With recent agreements signed with id Software, Grasshopper Manufacture and Epic Games, EA Partners will bring to market some very compelling software.
But are these deals good for Electronic Arts investors?
On Friday Signal Hill analyst Todd Greenwald asked, "...Why the need for more distribution deals?" He said the most recent deals with Grasshopper and Epic "speak to EA's marketing and publishing strengths, but doesn't say much for their development talent."
Greenwald, who has a "hold" rating on EA stock, said he is "concerned to see how much top-line growth is coming from low-margin distribution deals out of EA Partners."
EA Partners has published games from Harmonix (Rock Band) and Valve Software (The Orange Box), and will be publishing id Software's upcoming Rage (pictured) as well as new IP from Epic Games and Grasshopper Manufacture.
In a phone interview with Edge, Greenwald further questioned EA Partners' deals, from an investor's standpoint.
"[EA Partners' agreements] generate two things for EA: sales--so it helps the top-line--and cash. But the deals are low-margin.
"EA is trying to get its margins up to 20-25 percent, and these deals negatively impact that."
He said EA is willing to take on low-margin projects because publisher needs to flesh out its product pipeline.
He added, "[These agreements] make EA look more like a distributor than a developer of world-class videogame titles. ... It's indicative of the fact that they are not able to develop enough of their own titles to meet their revenue and earnings goals, that they need to fill in the gaps with these distribution deals.

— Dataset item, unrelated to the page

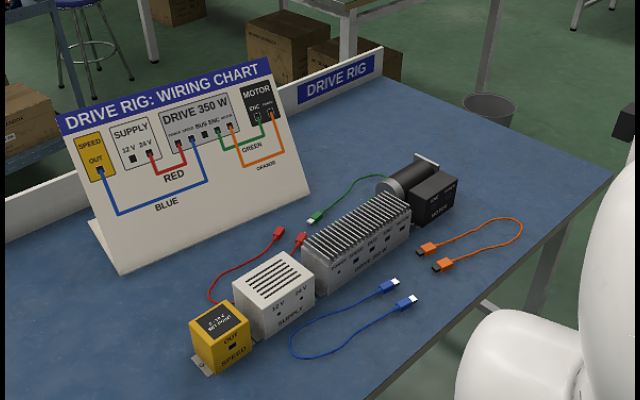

"If they had their own properties, say like what Activision has, they wouldn't need these distribution deals. In the past they haven't, but for some reason now there's a big push.
"I can see that they want to leverage their marketing and distribution platform with other peoples' content, but from an investors' perspective, when you're dealing with operating margins and what not, these deals hurt those margins. It makes it a lot worse."
That "analysis" is just plain silly. It's one thing to criticize EA for the quality of their profits, but to say these deals with top video game brands are not good business doesn't hold water. EA has a huge distribution infrastructure they can leverage for many partners.
Talk about a short. I would call that one irresponsible if not borderline criminal for trying to talk down the stock.
How does the guy know the margin on these deals? but lets give him the benefit of the doubt (even though i would tend to believe that a pure distribution deal requires very little investment by EA thus making it a profitable deal).
Why would EA make those deals?
I dunno maybe they are trying to turnaround the company, and become a more respected name so that the HIGH MARGIN deals make themselves... after all lately EAP can do no wrong, right?.
"It's indicative of the fact that they are not able to develop enough of their own titles to meet their revenue and earnings goals" are you kidding? have you seen this fall/holiday lineup the most new IPs by far.
Further out it may be more hazy so lets also give him the benefit of the doubt, but herein lies the problem, if thats the case then hes answering his own question!!!
Q: Why would EA make those deals?
A: To fill the gaps, and make the company more profitable. (sounds reasonable)
ah yes i forgot the margins... i think these are more appropriate questions
Can the following games sell better than expected?
-Spore
-Madden (looking like it may surpass expectations)
-Warhammer
-DeadSpace
-MirrorsEdge
Can they make inroads on the Wii/casual/mobile
-Hasbro deal
-Skate it
-Spielberg project
Wow i think i should have stopped at irresponsible.